NPJ digital medicine2025-04-10PubMed
Total: 80.0Innovation: 8Impact: 8Rigor: 8Citation: 8

Summary

A multimodal fusion deep learning model (MMF-PH) trained on 2,451 right-heart-catheterized patients, with prospective (n=477) and external validation, outperformed standard echocardiography in specificity and negative predictive value for pulmonary hypertension screening.

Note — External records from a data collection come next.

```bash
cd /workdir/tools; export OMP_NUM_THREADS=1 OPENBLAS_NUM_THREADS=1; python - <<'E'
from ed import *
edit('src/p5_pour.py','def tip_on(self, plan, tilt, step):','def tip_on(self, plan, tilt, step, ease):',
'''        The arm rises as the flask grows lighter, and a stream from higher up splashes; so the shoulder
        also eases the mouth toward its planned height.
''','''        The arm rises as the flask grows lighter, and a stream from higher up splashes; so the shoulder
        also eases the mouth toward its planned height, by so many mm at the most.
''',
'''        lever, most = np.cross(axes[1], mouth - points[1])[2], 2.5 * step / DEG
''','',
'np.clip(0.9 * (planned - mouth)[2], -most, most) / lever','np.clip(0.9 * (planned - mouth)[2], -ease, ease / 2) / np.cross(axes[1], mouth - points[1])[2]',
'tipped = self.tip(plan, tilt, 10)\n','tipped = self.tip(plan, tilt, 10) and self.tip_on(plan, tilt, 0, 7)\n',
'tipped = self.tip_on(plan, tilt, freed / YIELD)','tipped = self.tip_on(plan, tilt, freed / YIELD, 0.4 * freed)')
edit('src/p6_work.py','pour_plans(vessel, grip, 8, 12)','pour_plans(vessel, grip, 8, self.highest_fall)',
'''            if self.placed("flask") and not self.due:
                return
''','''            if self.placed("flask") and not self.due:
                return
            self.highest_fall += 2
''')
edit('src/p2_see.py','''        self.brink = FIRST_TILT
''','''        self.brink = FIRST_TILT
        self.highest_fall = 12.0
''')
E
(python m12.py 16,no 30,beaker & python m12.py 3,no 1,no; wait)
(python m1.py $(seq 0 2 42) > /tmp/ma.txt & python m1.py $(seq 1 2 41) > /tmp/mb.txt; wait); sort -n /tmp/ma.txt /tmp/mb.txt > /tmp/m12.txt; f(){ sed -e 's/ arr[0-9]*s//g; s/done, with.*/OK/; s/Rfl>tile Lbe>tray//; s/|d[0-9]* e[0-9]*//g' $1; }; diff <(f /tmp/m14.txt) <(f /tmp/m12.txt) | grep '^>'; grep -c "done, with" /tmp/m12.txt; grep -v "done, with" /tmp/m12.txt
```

An ablation study confirmed the necessity of each module, and performance was robust across subgroups.

Key Findings

  • MMF-PH outperformed standard TTE in specificity and negative predictive value across multiple test datasets.
  • Training on 2,451 RHC-confirmed cases with prospective (n=477) and external validation supports generalizability.
  • Ablation analysis demonstrated each model module contributes meaningfully to performance.
  • Performance remained robust across diverse patient subgroups, enhancing clinical reliability.

Clinical Implications

Adoption of MMF-PH could reduce false positives, prioritize referrals for right heart catheterization, and enable earlier PH detection, especially in resource-constrained settings by augmenting TTE with AI decision support.

Why It Matters

It demonstrates externally validated diagnostic superiority over TTE for PH, a condition with high morbidity and delayed diagnosis, offering a scalable tool that could triage invasive catheterization and accelerate treatment.

Limitations

  • Abstract lacks granular metrics (e.g., AUROC, sensitivity) and detailed modality composition.
  • Model interpretability and performance in non-participating centers require further evaluation.

Future Directions

Head-to-head implementation studies assessing clinical workflows, downstream RHC utilization, and outcomes; calibration/interpretability work; multinational validations and regulatory pathways.

Study Information

Study Type
Cohort
Research Domain
Diagnosis
Evidence Level
II - Diagnostic model development with prospective and external validation against RHC reference.